2009年、監査法人の就職活動で気をつけたい7つの注意点(仮)

本年は、上手く立ち回れた人にとっては売り手市場だったようですが、どこどこの法人から不採用喰らったという話自体はよく耳に入りました。会計士業界にしては買い手気味だったのかもしれません。大手四法人全てから内定を得られなかったという人も、知人にいます。
来年受験生の方、もしくは来年の自分の為に、気付いたことをいくつかメモします。
また、今現在も就職活動頑張っている方がいらっしゃるのに、こういう記事を載せるのは、配慮に欠ける部分があるかもしれないとも考えたのですが、それでも参考にして頂ける部分も少しはあるのではないかと考え、思い切って載せることにしました。


0.大まかな流れ


8月下旬、論文式試験→試験終了後すぐ、各法人の説明会出席→面接→内定→合格発表


具体的な採用スケジュールは、地域ごとに異なるようです。各法人のwebサイトから情報を入手して下さい。
監査法人の採用活動は、事務所・エリアごとに行っているのが通常です。
つまり、地方在住の方が東京採用を希望する場合、原則として東京まで選考を受けに出向かなければなりません。


1.四大法人の説明会には参加する
まず、論文試験後すぐに開催される合同説明会へは一度参加しておきましょう。日本公認会計士協会主催のものと、予備校主催のものがありますが、どれか一つで構わないと思います。委員会主催の方は、全国の監査法人の求人情報一覧をGETできます(2ちゃんなどに流通するので、必ずしも足を運ばなくてもよいかと思います)。予備校主催の方はコンサル会社なども参加しているので面白いです。
大方の人がスーツで参加していますが、合同説明会は私服でも全く問題ありません。


そして、個別の説明会。今年、関西地区は、九月の第一週からスタートしました。
参加しなければ得られない情報や、心象があると思いますので、特に大手3つは必ず出席すべきです。説明会に参加して、当初のイメージがガラリと変わるなんて事がざらにあります。
先行イメージを理由に、説明会の段階から絞っている方もいるようですが、グループ面接で「なんで全部行ってないの?絞っている理由は?」と問われてシドロモドロな人も居ました。「昨年に一度就活をしていて、ずっと以前から決めていた」とかでなければ、説得力のある回答はなかなか難しいと思います。
また、説明会とセットになっている懇親会は、高級ホテルでの立食形式であることが多く、とても好待遇です。


2.懇親会には積極的に参加する
懇親会は原則自由参加だと思いますが、積極的に参加してどしどし質問をぶつけるべきです。一般の事業会社の就職活動では、個人的にアポをとってOB訪問をするなどしなければ、このような機会は普通ありません。活用しないのは怠惰というものです。
質問をいくつか用意して、たくさんの職員、それぞれの法人に同じ質問をぶつけてみるのは有効な方法です。各法人や部署を比較する際の有意な情報が得られると思います。
また、現状で興味の無い部署の職員とあえて話してみるのも、思いのほか得るものが大きかったりします。
なるべく年配の職員の方を捕まえましょう。パートナーの可能性が高いです。しかも、割と手持ち無沙汰になってたりしますので(笑)若い年次の職員との方が話しやすいとは思いますが、当然ながら、情報のクオリティは相対的に低いです。

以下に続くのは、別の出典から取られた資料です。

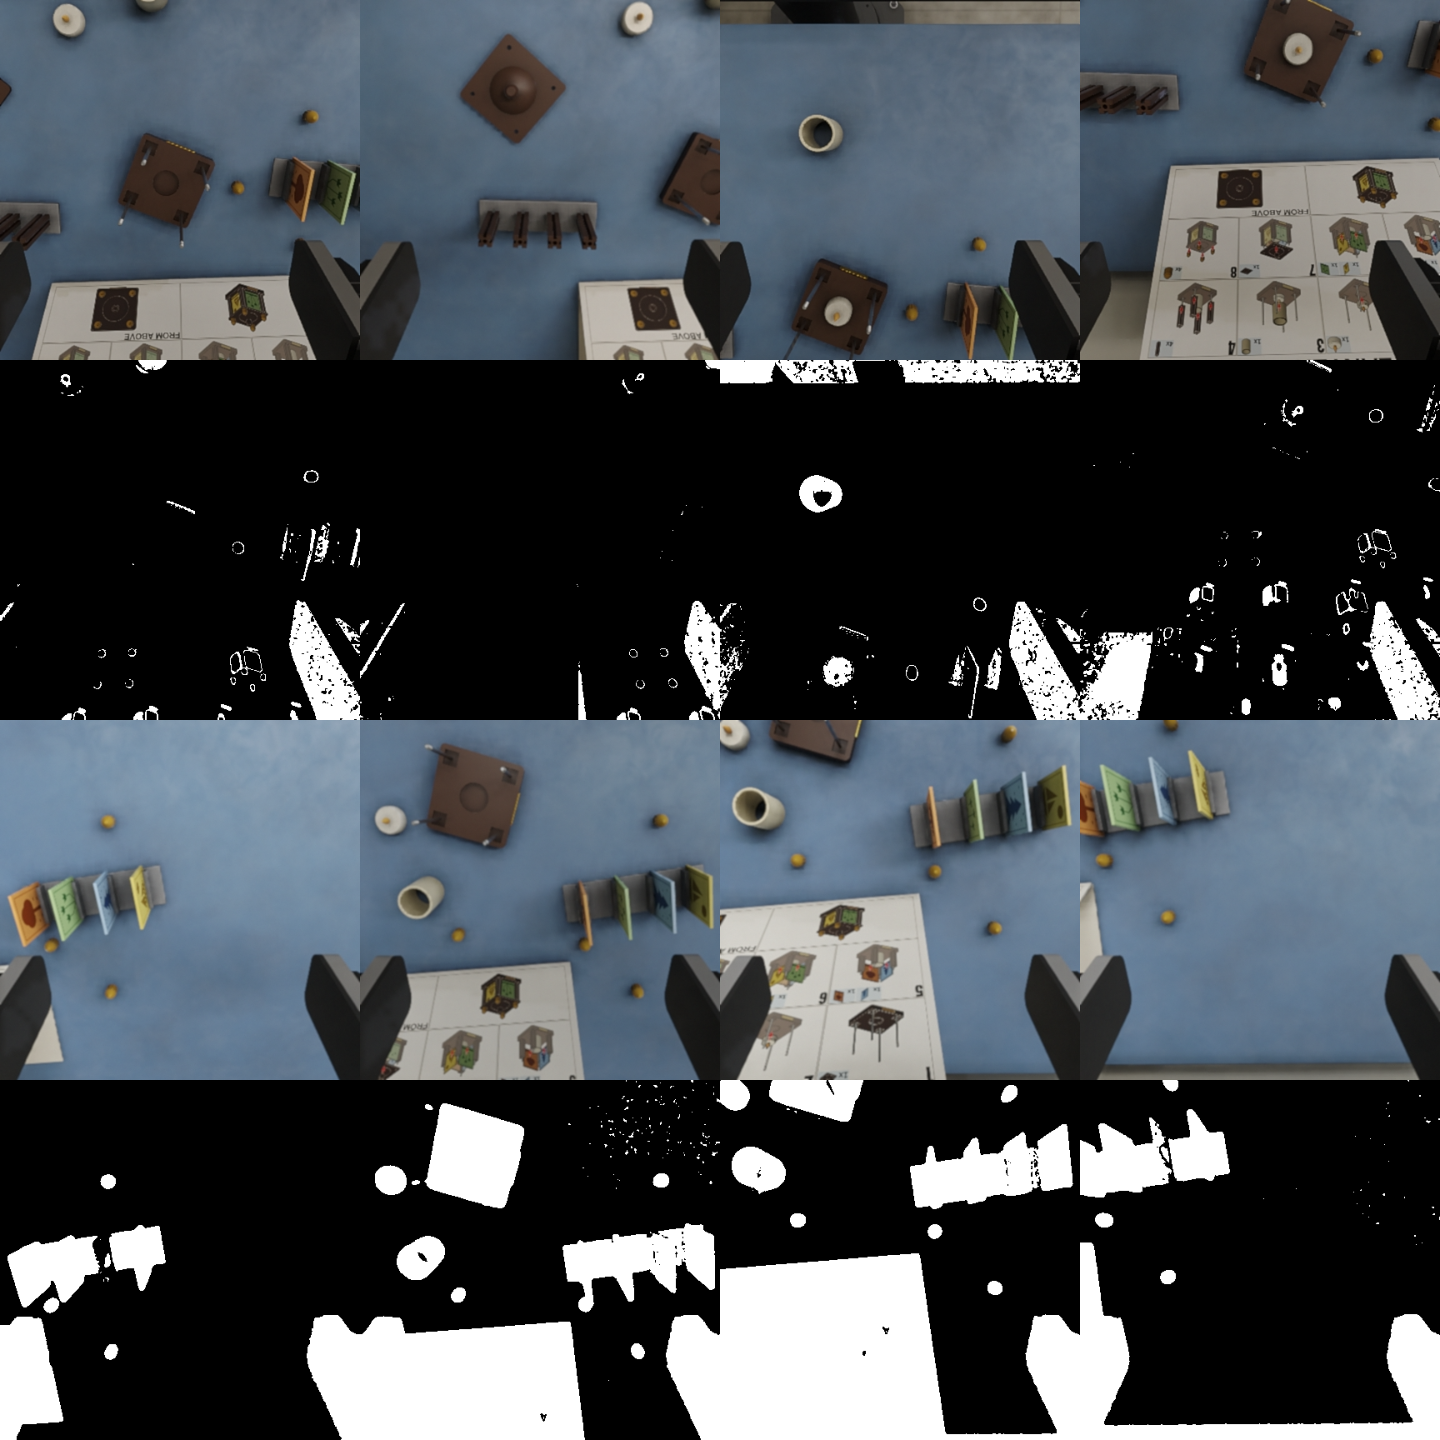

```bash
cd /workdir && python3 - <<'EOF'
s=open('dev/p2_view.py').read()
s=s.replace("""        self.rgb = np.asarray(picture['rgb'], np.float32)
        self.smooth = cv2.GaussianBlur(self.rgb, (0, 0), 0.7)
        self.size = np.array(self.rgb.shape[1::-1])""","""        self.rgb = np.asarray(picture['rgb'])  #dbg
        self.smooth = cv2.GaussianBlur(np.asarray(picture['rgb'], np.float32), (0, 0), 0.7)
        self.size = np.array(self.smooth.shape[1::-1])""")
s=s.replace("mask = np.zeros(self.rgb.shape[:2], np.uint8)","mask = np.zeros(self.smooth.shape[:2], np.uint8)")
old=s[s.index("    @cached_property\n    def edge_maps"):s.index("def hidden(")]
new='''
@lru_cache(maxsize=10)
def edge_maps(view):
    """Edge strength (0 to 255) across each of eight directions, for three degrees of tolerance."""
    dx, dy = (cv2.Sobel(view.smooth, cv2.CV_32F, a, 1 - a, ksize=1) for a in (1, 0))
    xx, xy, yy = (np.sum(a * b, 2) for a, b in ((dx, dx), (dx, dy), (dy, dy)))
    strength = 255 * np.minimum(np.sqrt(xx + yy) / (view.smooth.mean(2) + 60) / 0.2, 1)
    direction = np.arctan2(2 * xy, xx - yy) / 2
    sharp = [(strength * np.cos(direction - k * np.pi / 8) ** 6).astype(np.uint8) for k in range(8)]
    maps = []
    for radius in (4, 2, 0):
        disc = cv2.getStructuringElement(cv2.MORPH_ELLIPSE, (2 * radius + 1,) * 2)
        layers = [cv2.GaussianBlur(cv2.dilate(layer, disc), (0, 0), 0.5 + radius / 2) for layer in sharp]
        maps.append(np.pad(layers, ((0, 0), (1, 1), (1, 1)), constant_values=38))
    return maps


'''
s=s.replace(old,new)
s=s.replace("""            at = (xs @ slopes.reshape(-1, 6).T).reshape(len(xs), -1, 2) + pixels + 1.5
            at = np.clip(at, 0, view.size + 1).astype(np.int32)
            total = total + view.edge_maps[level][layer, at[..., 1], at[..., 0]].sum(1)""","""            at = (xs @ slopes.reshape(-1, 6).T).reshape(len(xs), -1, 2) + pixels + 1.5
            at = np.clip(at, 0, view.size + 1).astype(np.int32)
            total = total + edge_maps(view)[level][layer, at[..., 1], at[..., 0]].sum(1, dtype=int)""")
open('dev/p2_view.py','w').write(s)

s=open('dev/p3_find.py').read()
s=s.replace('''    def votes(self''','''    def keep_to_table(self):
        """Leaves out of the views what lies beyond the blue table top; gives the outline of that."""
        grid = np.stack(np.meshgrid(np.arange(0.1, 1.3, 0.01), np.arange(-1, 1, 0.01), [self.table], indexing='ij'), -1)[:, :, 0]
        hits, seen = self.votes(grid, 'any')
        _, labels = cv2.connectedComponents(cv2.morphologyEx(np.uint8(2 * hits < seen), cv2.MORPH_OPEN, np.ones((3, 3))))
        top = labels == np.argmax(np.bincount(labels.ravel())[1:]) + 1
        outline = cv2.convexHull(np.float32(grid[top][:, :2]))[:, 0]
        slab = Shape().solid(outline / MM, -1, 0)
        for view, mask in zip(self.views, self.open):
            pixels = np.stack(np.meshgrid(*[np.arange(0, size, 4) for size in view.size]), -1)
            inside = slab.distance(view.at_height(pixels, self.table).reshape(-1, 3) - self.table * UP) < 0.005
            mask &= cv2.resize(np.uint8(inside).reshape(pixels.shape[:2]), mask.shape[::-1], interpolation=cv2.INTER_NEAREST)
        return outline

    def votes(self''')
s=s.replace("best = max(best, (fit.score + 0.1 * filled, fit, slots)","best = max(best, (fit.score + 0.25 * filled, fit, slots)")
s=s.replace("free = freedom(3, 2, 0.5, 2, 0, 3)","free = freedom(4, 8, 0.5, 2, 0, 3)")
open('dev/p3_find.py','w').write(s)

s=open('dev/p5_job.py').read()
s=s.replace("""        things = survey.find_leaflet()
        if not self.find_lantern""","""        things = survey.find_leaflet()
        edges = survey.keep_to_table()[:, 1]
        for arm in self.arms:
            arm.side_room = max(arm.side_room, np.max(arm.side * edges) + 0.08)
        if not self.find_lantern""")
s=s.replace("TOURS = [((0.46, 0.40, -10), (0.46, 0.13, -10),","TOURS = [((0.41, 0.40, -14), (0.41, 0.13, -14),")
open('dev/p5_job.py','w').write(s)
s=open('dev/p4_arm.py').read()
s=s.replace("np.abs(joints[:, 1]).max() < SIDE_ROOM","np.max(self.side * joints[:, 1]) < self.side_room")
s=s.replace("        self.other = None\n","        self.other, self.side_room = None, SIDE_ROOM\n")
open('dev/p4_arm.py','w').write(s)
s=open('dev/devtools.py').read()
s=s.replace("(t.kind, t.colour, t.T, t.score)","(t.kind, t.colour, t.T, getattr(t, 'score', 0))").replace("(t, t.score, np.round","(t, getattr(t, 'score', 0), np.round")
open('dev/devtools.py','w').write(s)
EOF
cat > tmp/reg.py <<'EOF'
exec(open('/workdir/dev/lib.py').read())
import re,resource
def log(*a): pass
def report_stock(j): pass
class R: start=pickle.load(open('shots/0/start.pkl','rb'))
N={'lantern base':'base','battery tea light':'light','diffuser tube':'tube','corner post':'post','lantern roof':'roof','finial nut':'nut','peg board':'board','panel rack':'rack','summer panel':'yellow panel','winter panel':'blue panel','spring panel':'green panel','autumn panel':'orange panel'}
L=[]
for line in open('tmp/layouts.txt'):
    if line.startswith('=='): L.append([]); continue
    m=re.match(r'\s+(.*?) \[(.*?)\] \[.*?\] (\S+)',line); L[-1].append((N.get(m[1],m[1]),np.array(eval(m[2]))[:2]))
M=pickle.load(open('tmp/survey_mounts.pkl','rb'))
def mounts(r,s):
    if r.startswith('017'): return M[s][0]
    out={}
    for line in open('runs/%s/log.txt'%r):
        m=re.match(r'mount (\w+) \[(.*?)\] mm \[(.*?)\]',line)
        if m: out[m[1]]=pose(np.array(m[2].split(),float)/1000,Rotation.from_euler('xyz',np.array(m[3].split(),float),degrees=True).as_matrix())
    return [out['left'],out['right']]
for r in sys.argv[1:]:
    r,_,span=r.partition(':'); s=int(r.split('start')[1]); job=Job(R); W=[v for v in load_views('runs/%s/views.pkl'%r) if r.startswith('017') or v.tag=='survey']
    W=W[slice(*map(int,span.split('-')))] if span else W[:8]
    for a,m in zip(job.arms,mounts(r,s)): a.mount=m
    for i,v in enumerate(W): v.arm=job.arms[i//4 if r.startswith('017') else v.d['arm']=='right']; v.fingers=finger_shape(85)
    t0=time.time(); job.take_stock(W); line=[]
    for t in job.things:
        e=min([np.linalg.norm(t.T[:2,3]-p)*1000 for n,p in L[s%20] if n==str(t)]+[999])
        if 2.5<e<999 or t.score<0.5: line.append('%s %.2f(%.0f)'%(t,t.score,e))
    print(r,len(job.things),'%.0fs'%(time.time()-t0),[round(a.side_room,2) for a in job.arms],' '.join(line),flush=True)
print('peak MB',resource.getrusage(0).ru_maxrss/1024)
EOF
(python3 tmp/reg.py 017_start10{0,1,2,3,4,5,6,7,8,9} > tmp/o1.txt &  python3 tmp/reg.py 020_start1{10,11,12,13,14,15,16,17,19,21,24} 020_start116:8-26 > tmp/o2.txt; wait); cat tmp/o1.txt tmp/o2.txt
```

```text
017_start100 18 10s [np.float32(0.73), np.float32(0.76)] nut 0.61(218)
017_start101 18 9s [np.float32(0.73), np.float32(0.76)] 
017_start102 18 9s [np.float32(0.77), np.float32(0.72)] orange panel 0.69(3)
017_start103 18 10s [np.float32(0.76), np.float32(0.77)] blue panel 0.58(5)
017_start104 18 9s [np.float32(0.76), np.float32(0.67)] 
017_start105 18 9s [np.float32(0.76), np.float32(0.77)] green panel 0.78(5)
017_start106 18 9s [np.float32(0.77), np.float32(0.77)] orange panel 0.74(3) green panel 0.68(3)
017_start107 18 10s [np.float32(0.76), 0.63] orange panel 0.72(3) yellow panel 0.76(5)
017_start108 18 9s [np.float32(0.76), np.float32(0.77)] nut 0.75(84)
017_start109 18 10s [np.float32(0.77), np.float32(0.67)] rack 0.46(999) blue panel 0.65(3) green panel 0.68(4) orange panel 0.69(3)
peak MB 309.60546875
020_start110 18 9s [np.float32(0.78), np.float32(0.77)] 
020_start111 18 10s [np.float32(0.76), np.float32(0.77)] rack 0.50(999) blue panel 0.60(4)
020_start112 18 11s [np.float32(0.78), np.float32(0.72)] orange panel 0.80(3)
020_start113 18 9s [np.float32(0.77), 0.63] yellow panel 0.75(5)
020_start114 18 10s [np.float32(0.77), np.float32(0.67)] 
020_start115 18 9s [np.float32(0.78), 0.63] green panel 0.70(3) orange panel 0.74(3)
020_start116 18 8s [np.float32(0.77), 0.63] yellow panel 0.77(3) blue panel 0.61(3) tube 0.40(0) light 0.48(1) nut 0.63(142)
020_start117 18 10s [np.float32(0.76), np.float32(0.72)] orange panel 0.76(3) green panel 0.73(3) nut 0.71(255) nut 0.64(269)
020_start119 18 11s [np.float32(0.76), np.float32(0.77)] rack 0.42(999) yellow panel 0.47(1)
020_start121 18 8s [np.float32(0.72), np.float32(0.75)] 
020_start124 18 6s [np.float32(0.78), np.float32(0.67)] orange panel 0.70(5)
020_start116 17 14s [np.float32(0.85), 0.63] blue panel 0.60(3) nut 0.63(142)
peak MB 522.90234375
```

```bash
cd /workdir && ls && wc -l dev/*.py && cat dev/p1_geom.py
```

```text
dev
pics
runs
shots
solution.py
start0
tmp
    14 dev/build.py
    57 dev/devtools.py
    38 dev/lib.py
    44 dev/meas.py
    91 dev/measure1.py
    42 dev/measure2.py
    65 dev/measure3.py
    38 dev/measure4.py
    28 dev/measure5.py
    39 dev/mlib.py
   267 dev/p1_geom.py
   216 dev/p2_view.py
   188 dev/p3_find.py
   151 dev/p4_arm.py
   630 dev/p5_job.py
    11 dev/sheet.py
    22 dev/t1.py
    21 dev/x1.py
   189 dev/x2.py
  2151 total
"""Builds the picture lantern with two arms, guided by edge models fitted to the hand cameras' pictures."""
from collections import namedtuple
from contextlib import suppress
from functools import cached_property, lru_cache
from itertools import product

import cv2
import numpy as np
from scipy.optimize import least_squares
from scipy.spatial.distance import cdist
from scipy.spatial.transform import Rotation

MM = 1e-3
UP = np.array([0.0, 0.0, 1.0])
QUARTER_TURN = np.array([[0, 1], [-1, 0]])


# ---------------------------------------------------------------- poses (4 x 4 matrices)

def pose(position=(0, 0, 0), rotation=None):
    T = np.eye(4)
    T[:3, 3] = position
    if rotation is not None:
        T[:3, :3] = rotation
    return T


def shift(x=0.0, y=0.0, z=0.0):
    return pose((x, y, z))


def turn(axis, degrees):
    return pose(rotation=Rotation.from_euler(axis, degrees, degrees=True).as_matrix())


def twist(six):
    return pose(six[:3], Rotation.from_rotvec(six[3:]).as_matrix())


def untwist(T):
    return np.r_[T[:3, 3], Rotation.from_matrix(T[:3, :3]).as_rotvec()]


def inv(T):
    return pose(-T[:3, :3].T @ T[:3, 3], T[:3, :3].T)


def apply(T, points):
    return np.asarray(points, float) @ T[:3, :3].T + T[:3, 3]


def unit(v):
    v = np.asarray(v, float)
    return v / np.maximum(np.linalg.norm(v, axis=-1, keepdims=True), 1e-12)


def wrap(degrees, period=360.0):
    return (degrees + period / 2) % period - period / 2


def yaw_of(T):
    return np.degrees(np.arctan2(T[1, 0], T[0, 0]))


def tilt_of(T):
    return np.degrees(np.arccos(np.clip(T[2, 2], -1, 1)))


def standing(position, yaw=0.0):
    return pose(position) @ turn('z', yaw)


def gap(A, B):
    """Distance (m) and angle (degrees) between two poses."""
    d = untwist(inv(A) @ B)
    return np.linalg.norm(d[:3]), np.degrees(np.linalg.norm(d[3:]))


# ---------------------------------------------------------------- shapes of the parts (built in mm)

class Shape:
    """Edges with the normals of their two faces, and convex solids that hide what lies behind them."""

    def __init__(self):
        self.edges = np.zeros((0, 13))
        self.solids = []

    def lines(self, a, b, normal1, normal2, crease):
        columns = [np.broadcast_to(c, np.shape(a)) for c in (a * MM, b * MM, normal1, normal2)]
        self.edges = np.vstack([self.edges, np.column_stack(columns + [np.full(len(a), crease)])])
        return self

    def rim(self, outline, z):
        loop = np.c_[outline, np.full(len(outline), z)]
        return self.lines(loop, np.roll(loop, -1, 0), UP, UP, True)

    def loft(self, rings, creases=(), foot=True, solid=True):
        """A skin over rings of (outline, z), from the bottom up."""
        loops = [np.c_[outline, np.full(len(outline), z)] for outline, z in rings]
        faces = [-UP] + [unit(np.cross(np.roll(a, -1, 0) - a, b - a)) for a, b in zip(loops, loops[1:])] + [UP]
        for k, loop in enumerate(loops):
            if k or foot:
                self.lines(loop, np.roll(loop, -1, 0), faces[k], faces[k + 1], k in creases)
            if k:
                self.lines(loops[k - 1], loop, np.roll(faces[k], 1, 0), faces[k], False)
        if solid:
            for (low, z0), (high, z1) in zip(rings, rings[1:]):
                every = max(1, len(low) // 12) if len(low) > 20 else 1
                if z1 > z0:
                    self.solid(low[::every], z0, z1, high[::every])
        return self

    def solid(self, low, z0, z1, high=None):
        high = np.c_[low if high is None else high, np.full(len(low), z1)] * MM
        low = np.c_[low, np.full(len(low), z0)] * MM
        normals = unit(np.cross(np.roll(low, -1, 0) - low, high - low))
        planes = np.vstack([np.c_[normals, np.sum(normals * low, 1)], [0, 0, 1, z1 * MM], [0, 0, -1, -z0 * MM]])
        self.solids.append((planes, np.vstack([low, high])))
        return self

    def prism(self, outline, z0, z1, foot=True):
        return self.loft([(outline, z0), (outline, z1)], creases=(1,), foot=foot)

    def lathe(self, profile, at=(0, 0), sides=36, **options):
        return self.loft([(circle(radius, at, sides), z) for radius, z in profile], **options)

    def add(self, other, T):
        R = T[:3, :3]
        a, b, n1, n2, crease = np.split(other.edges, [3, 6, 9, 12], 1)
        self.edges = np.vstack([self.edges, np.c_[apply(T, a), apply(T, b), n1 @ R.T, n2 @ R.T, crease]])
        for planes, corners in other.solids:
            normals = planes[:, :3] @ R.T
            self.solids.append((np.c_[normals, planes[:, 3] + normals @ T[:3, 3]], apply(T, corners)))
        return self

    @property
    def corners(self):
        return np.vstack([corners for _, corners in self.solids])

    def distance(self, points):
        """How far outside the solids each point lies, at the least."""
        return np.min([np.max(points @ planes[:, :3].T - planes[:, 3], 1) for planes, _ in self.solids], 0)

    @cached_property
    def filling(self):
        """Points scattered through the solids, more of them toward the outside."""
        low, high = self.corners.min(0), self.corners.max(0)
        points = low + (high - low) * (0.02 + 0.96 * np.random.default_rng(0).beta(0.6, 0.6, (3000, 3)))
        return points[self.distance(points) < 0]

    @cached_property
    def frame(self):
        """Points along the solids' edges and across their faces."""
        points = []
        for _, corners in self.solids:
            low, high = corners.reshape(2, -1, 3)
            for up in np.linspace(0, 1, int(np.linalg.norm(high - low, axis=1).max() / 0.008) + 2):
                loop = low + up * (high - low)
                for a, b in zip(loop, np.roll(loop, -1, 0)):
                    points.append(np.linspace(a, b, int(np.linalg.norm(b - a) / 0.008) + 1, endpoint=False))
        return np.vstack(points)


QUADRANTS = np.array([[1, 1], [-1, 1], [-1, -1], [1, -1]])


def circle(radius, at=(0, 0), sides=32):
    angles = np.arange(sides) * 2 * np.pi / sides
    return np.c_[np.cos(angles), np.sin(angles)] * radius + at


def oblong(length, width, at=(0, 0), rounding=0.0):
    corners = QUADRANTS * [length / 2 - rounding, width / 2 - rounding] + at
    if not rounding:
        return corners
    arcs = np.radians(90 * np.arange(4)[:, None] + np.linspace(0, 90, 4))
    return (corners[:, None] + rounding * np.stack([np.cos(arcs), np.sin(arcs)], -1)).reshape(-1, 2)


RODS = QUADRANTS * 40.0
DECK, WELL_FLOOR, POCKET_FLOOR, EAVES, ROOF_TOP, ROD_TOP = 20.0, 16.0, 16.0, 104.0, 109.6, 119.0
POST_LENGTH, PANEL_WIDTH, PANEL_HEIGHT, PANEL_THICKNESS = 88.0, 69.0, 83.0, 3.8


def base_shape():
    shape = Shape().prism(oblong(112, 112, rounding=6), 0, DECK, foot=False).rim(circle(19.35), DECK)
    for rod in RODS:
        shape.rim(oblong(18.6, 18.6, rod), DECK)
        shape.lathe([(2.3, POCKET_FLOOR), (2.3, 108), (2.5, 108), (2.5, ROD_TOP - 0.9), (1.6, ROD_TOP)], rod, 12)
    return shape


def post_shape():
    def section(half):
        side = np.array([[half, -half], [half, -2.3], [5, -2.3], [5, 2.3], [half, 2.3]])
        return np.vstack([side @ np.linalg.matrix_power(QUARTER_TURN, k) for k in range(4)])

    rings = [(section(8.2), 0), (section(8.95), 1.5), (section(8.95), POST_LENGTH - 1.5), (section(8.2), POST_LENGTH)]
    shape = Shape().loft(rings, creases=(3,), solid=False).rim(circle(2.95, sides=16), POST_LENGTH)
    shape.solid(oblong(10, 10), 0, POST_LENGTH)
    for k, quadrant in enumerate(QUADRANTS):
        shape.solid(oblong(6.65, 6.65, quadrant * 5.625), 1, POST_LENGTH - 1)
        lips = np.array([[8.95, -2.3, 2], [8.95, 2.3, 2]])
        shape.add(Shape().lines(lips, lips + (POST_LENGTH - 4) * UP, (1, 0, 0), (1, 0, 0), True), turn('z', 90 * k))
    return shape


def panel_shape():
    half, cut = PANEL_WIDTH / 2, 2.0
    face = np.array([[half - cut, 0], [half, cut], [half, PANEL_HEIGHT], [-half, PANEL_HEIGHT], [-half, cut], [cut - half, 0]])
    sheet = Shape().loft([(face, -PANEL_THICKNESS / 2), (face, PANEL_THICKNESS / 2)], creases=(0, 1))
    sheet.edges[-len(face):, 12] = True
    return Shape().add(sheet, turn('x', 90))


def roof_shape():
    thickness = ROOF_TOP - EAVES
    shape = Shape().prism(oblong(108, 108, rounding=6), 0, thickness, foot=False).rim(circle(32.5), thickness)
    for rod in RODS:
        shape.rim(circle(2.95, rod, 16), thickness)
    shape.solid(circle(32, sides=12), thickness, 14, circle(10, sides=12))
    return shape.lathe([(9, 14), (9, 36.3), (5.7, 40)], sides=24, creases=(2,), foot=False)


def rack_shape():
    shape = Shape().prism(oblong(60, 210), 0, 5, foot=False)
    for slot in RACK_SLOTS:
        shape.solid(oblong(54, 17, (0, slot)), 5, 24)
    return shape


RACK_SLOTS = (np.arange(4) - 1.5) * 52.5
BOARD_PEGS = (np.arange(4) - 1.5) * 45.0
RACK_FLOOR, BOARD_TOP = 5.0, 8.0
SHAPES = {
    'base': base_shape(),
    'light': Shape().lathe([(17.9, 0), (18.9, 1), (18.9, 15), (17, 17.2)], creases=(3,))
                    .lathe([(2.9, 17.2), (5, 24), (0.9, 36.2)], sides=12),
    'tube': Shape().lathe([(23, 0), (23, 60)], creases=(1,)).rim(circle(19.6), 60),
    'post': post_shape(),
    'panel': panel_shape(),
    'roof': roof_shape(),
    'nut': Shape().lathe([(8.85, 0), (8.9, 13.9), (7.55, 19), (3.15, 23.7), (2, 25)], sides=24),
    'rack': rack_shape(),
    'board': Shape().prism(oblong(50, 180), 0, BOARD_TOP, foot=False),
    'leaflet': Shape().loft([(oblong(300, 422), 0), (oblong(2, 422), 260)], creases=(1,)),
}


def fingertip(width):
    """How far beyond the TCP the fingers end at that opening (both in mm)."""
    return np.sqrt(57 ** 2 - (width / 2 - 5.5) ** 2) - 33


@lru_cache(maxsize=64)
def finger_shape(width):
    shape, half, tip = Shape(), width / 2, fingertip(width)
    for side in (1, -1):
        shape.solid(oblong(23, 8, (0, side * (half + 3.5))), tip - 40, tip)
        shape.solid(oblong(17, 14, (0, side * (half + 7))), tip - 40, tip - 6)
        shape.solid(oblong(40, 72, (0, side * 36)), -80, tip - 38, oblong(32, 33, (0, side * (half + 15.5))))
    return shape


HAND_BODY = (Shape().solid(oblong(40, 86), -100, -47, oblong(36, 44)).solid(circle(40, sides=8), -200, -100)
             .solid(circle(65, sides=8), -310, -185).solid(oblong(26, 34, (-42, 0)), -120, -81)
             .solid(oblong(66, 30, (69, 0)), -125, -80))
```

あらた監査法人は、説明会・面接時に「カジュアルな服装で」という指定がありますが、実際には皆、スーツにノーネクタイで参加しています。他の格好でも問題無いと思いますが、会場で浮きます。


3.法人間の違いを知る
よく「四大(特に大手三つ)の違いがわからない」と聞きますが、違いはあります。
また、面接において「他ではなく当法人を志望した理由は?」「複数内定もらったときに何を基準に決めますか?」というような質問は割によく受けました。
クライアントでの比較が非常にわかり易いかと思います。懇親会などで「クライアントで何か特色ありますか?(関東or関西)(他法人と比較して)」という質問もありかと思います。
例えば、あずさ監査法人だと、電気メーカーなどのメインクライアントは関西に集中していて(松下電器、シャープ、三洋)、金融は東京(三井住友FG・大和證券)メイン。
インダストリーで比較すると、特に違いが見えてくる事もあります。


よく、懇親会などで職員の方に話を伺っていると、「なんとなく雰囲気で決めた」という方が圧倒的に多かったです。もちろん、それはそれで十分な動機だと思いますが、私はそれをベストの回答だとは考えませんでした。


4.2ちゃん情報は慎重に扱う
今年の流行語大賞は「裏口」だったようです。他にも「人余り」とかもよく見かけます。
あまり安易にネガティブキャンペーンに乗っかると、判断を誤ると思います。そういうのに影響を受けやすい人は、2ちゃんは見ない方が良いと思います。


5.面接には早く申し込みましょう
大手法人の今年の採用選考は、面接の日程の初日〜三日目くらいの間に内定の大半を出してしまう方法であったらしく、日程の後半に進むほど、内定GETが急激に難しくなる傾向にあったようです。
特に来年は、今年の轍を踏まないという事で、面接の申込み競争は苛烈になると思われます。法人のwebサイトは、八月くらいから随時チェックして、面接の申込みは、迅速に行うのが無難です。
序盤の日程に滑り込めなかった場合、説明会の折かリクルートダイヤルで「序盤日程に面接ねじ込めないか?選考に不利になるのか?」くらいは質問してもよいでしょう。また、こういう質問をした結果、心証悪くして選考に不利になるのでは?と心配される人が居るようですが、そんな事は絶対に無いと思うので、聞いたもん勝ちです。


6.面接・ESの準備をする
自己分析をしましょう。ろくに準備していない受験生がほとんどのようなので、最低限の準備をするだけで、他の受験生より大きくリードする事が出来ると思います。
例えば、自分の長所をアピールする場合は「長所。その長所が発揮された具体的なエピソード。その長所を仕事でどう生かしたいか」くらいは用意しておくと良いと思います。短所の場合、「短所。何故、自分にそういう短所があるのか。改善するために気をつけている事」くらいは言っていい。志望動機ならば、「自分の判断基準。御法人がその基準に適っている点。御法人が他法人より秀でている点。」くらいをしっかり言えると説得力抜群だと思います。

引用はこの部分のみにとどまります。